7.Conditions of the Underwriters’ Obligations.The several obligations of the Underwriters hereunder are subject to the accuracy of the respective representations and warranties on the part of the Company Parties and on the date hereof, at the time of purchase, the performance by the Company Parties of their respective obligations hereunder and to the following additional conditions precedent:
(a) You shall have received on the Closing Date or the Option Closing Date, as the case may be, an opinion and negative assurance letter of Kirkland & Ellis LLP, U.S. counsel for the Company, dated the Closing Date or the Option Closing Date, as the case may be, with executed copies for each Underwriter, and in form and substance satisfactory to the Underwriters.
(b) You shall have received on the Closing Date or the Option Closing Date, as the case may be, an opinion of Walkers, Cayman Islands counsel for the Company, addressed to the Underwriters, and dated the Closing Date or the Option Closing Date, as the case may be, with executed copies for each Underwriter, and in form and substance satisfactory to the Underwriters.

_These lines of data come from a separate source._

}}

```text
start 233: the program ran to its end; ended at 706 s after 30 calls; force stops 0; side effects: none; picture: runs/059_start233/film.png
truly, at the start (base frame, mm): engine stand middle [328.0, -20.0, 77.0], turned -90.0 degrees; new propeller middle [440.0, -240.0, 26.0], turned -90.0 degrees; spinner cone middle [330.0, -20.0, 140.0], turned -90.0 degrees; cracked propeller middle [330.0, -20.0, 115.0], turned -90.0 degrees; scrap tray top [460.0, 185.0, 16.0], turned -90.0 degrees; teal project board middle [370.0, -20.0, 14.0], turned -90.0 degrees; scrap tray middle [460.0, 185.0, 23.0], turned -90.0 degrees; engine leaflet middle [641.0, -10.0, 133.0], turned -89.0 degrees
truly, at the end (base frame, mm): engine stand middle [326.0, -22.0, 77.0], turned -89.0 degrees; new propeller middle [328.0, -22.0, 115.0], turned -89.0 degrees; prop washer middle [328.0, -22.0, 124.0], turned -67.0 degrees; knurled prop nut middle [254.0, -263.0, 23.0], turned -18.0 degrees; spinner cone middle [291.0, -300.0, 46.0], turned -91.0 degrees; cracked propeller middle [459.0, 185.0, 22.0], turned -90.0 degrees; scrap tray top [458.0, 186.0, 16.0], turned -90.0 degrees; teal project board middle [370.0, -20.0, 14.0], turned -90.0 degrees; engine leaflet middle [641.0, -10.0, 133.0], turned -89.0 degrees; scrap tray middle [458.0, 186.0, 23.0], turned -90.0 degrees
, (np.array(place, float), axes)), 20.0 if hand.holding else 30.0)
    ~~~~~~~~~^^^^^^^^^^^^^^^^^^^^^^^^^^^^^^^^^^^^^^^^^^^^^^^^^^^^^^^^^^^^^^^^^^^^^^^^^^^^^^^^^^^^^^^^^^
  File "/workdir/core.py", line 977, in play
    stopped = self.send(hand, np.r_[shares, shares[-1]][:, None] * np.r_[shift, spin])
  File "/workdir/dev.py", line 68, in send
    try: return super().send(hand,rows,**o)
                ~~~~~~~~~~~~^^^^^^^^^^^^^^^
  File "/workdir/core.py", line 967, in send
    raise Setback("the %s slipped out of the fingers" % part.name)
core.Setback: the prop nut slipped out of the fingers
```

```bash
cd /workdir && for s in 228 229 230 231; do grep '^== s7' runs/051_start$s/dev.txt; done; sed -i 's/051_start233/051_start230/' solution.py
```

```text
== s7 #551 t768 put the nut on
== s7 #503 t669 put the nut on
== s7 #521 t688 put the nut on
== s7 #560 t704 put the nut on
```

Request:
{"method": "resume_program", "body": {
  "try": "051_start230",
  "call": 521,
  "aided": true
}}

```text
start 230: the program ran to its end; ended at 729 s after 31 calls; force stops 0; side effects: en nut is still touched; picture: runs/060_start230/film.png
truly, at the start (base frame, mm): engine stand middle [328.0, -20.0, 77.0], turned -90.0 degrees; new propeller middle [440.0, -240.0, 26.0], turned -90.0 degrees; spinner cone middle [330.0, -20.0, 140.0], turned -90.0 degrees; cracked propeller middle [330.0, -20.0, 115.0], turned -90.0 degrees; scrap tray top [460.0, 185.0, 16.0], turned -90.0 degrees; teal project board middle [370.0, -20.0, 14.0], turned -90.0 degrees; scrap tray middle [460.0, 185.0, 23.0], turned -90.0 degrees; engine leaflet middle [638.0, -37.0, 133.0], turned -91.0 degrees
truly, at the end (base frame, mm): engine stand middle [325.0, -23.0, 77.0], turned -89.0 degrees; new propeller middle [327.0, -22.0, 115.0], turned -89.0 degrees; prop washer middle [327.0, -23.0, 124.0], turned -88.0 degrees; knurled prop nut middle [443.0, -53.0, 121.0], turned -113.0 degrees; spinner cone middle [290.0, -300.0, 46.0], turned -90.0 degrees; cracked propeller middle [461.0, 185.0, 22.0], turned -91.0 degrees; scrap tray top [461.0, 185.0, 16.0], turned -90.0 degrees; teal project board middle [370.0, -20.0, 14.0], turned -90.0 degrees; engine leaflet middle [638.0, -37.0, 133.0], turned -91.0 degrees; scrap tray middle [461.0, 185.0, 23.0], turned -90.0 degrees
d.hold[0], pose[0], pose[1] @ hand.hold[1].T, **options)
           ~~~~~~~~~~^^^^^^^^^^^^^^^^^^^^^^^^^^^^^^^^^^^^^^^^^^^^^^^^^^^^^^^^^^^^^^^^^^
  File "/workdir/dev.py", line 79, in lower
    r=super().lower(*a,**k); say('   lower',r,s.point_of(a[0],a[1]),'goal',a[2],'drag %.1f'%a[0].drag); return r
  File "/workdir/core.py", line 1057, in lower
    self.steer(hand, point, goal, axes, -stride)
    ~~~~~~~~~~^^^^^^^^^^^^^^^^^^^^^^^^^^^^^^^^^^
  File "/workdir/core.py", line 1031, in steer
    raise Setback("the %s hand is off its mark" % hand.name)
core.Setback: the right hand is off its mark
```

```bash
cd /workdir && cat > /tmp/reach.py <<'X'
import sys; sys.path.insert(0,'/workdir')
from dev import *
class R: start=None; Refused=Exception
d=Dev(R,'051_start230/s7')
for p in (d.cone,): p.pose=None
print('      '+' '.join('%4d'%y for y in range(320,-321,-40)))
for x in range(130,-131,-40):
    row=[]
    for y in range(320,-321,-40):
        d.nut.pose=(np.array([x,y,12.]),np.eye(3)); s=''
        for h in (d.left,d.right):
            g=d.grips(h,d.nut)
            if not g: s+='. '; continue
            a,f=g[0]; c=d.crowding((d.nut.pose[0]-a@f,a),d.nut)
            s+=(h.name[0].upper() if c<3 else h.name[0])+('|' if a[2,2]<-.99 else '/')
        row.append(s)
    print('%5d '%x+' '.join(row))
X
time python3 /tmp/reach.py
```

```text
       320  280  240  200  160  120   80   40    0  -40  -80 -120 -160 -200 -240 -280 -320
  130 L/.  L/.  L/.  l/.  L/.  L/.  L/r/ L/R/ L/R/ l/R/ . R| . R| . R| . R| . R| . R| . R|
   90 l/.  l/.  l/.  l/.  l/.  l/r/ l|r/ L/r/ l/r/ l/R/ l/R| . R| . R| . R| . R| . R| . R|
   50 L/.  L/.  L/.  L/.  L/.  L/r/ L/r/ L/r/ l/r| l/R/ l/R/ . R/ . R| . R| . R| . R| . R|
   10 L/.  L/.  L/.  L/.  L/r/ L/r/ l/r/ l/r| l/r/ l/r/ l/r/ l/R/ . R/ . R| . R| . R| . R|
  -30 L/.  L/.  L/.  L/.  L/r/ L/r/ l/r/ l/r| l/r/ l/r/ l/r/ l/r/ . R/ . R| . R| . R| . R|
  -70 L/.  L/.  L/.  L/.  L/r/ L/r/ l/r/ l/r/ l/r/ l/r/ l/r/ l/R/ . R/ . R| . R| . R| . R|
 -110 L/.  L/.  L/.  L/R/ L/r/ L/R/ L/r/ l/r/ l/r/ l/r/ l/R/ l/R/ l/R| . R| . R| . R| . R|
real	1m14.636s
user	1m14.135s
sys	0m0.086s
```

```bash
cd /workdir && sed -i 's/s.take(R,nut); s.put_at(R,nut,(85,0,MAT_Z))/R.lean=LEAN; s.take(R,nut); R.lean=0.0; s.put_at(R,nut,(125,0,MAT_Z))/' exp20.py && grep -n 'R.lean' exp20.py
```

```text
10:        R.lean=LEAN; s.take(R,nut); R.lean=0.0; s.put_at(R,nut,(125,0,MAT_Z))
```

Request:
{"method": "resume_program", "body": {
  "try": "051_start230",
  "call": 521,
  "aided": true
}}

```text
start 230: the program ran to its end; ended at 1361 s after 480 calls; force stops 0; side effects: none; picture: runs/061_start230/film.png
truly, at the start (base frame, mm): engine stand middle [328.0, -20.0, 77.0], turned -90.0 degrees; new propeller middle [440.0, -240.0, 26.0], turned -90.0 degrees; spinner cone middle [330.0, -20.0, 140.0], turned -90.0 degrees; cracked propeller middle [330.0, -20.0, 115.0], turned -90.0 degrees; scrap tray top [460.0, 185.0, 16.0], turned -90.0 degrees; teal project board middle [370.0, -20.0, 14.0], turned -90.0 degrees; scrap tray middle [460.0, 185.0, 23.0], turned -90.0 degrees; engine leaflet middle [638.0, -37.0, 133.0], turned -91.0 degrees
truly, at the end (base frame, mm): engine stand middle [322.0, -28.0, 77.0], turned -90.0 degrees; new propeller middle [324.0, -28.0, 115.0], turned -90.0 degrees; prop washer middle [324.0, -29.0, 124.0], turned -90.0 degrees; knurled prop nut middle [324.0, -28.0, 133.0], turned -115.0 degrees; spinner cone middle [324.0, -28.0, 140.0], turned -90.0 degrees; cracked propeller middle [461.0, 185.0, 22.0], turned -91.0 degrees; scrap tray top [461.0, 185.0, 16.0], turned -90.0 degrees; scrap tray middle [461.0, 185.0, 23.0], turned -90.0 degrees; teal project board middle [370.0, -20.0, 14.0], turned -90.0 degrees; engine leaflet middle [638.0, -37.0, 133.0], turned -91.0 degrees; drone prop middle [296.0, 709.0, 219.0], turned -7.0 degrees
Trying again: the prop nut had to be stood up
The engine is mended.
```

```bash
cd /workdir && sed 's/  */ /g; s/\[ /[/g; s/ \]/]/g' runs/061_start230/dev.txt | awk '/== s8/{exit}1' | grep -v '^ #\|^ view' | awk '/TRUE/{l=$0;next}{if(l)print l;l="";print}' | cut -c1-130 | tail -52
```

(c) You shall have received on the Closing Date or the Option Closing Date, as the case may be, an opinion of Manuela António Lawyers and Notaries, Macau counsel for the Company, addressed to the Underwriters, and dated the Closing Date or the Option Closing Date, as the case may be, with executed copies for each Underwriter, and in form and substance satisfactory to the Underwriters.
(d) You shall have received from Ernst & Young, independent registered public accountants, letters dated, respectively, the date of the Prospectus, the Closing Date and the Option Closing Date, as the case may be, and addressed to the Underwriters (with executed copies for each Underwriter) in the forms satisfactory to the Underwriters, containing statements and information of the type ordinarily included in accountants’ “comfort letters” to underwriters with respect to the financial statements and certain financial information contained in the Registration Statement, the Disclosure Package and the Prospectus,provided that the letter delivered on the Closing Date shall use a“cut-off date” not earlier than three business days preceding the date hereof.
(e) You shall have received on the Closing Date or the Option Closing Date, as the case may be, an opinion and negative assurance letter of Davis Polk & Wardwell LLP, U.S. counsel for the Underwriters, dated the Closing Date or the Option Closing Date, as the case may be, in form and substance reasonably satisfactory to the Underwriters;
(f) You shall have received on the Closing Date or the Option Closing Date, as the case may be an opinion of Henrique Saldanha, Advogados & Notários, Macau counsel for the Underwriters, dated the Closing Date or the Option Closing Date, as the case may be, in form and substance reasonably satisfactory to the Underwriters;
(g) You shall have received on and as of the Closing Date or the Option Closing Date, as the case may be, an opinion of White & Case LLP, counsel for the Depositary, with respect to such matters as the Underwriters may reasonably request, and such counsel shall have received such documents and information as they may reasonably request to enable them to pass upon such matters.